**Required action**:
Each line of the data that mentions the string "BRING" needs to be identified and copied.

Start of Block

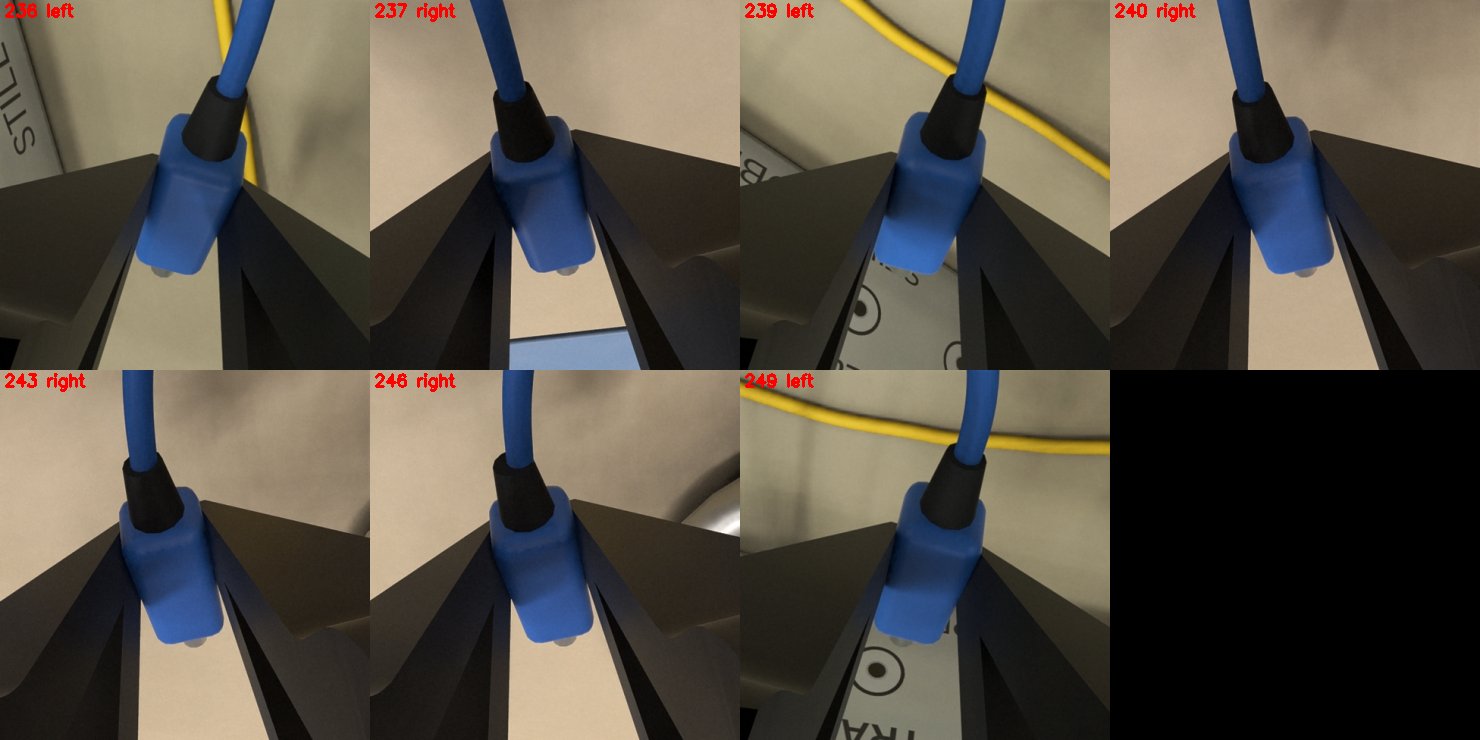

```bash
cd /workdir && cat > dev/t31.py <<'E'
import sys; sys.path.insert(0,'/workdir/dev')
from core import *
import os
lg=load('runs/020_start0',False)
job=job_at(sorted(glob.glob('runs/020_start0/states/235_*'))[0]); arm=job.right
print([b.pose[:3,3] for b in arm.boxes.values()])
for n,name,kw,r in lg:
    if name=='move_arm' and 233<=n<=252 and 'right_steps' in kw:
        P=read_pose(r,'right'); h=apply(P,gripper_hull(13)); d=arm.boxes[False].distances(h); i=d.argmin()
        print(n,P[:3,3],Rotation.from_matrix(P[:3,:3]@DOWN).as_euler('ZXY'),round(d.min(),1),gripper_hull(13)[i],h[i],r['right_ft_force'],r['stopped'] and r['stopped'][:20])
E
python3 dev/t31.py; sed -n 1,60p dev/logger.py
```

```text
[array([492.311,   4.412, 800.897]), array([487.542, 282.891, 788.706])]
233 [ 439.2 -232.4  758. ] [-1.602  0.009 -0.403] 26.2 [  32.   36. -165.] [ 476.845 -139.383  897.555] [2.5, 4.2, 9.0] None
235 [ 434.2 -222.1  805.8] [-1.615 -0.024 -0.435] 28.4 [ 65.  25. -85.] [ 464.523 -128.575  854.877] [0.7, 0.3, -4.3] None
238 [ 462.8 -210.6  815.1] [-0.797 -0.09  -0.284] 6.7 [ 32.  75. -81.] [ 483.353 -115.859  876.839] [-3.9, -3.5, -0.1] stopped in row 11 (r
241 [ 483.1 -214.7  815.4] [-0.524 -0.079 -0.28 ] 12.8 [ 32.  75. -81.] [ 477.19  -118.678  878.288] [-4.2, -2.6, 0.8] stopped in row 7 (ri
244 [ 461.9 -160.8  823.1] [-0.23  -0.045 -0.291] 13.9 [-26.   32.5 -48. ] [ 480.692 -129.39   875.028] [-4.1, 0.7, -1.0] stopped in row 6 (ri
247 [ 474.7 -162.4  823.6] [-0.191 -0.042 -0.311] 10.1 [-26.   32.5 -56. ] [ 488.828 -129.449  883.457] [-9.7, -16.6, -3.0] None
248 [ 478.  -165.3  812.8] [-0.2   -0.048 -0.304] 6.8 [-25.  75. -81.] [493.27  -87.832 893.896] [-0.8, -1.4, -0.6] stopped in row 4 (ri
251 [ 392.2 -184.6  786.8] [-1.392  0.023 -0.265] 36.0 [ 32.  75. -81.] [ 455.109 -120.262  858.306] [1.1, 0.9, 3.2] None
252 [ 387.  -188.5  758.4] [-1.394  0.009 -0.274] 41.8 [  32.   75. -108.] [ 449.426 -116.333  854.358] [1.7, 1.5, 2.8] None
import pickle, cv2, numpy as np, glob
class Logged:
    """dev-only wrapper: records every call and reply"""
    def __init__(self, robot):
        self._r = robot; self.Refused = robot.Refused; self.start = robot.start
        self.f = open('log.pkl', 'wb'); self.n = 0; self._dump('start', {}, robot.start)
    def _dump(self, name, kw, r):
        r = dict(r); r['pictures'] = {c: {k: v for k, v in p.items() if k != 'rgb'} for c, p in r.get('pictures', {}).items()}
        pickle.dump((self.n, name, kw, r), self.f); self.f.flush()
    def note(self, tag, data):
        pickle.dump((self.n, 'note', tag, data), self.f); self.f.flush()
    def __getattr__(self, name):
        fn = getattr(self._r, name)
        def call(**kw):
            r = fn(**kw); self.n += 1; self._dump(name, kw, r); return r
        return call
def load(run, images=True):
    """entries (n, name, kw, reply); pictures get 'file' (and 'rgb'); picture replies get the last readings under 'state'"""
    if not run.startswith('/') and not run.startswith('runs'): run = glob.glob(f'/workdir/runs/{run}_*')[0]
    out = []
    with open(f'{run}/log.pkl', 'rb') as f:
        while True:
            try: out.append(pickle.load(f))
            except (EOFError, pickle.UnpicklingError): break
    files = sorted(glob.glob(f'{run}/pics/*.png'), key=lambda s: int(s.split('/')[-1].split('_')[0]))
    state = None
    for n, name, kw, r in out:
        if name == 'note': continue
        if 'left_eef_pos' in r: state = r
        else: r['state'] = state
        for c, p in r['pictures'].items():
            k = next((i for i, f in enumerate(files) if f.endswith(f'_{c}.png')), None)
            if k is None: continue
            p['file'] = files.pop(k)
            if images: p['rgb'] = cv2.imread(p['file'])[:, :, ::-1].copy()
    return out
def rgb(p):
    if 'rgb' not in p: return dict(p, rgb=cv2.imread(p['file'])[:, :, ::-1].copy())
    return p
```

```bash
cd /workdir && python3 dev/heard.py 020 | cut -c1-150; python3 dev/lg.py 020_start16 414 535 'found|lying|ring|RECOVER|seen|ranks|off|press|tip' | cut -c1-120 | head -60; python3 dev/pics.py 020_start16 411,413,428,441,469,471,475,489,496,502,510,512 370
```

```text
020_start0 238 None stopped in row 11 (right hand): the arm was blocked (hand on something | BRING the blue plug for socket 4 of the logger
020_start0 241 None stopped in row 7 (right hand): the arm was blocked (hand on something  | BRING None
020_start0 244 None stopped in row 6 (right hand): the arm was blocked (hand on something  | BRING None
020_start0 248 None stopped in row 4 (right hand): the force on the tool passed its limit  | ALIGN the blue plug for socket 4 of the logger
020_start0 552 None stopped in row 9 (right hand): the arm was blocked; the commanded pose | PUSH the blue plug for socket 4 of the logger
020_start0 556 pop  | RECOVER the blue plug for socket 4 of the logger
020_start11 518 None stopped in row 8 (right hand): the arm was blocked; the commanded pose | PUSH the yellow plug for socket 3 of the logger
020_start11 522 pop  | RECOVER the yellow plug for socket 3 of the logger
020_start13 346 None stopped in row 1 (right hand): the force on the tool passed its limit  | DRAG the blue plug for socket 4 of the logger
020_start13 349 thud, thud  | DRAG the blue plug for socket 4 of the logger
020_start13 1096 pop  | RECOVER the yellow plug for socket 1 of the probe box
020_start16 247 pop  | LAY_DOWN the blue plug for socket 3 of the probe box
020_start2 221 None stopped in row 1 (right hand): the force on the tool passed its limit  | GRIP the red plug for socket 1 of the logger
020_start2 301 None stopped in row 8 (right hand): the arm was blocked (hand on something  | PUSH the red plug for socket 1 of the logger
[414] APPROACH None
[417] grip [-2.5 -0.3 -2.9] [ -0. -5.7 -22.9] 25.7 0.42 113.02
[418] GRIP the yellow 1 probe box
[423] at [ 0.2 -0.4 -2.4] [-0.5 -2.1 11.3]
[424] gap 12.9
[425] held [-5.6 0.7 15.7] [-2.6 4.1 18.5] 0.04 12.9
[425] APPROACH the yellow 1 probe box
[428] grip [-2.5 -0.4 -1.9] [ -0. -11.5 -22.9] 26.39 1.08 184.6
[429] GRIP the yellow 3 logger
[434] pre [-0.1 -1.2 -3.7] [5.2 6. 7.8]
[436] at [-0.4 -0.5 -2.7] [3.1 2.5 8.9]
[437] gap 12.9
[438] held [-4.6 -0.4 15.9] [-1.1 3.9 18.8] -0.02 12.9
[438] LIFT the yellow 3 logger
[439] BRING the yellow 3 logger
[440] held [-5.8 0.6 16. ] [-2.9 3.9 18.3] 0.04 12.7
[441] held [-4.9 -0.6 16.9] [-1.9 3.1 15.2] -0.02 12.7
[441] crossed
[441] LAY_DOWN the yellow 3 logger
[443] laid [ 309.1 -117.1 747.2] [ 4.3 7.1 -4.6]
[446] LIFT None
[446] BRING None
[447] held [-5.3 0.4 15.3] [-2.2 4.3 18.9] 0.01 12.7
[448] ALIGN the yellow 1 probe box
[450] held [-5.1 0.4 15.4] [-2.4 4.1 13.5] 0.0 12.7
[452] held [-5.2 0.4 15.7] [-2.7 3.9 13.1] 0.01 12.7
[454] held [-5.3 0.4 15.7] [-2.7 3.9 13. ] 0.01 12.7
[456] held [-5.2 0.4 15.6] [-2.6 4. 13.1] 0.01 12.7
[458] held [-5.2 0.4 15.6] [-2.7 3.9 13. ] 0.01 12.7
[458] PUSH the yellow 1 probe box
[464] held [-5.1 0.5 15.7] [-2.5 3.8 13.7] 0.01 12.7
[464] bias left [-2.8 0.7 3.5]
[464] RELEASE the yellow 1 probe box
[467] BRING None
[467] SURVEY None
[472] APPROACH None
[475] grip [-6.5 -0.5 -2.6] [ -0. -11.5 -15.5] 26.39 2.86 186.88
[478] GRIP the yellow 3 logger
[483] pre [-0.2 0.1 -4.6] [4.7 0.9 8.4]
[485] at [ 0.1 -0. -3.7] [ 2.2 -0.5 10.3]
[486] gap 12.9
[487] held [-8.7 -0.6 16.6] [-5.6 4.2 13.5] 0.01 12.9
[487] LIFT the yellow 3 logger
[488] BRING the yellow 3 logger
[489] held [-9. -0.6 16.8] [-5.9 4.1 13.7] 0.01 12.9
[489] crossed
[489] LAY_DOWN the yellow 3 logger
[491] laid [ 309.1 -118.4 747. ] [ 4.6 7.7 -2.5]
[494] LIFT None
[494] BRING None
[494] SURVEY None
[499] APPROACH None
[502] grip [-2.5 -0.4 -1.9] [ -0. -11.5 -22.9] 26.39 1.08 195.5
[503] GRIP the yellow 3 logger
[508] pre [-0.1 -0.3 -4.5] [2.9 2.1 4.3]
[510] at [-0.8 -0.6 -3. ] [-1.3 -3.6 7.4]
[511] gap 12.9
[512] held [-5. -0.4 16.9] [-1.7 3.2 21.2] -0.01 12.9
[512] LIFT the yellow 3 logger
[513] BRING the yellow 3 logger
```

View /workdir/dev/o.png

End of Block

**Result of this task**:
020_start0 238 None stopped in row 11 (right hand): the arm was blocked (hand on something | BRING the blue plug for socket 4 of the logger
020_start0 241 None stopped in row 7 (right hand): the arm was blocked (hand on something  | BRING None
020_start0 244 None stopped in row 6 (right hand): the arm was blocked (hand on something  | BRING None
[439] BRING the yellow 3 logger
[446] BRING None
[467] BRING None
[488] BRING the yellow 3 logger
[494] BRING None
[513] BRING the yellow 3 logger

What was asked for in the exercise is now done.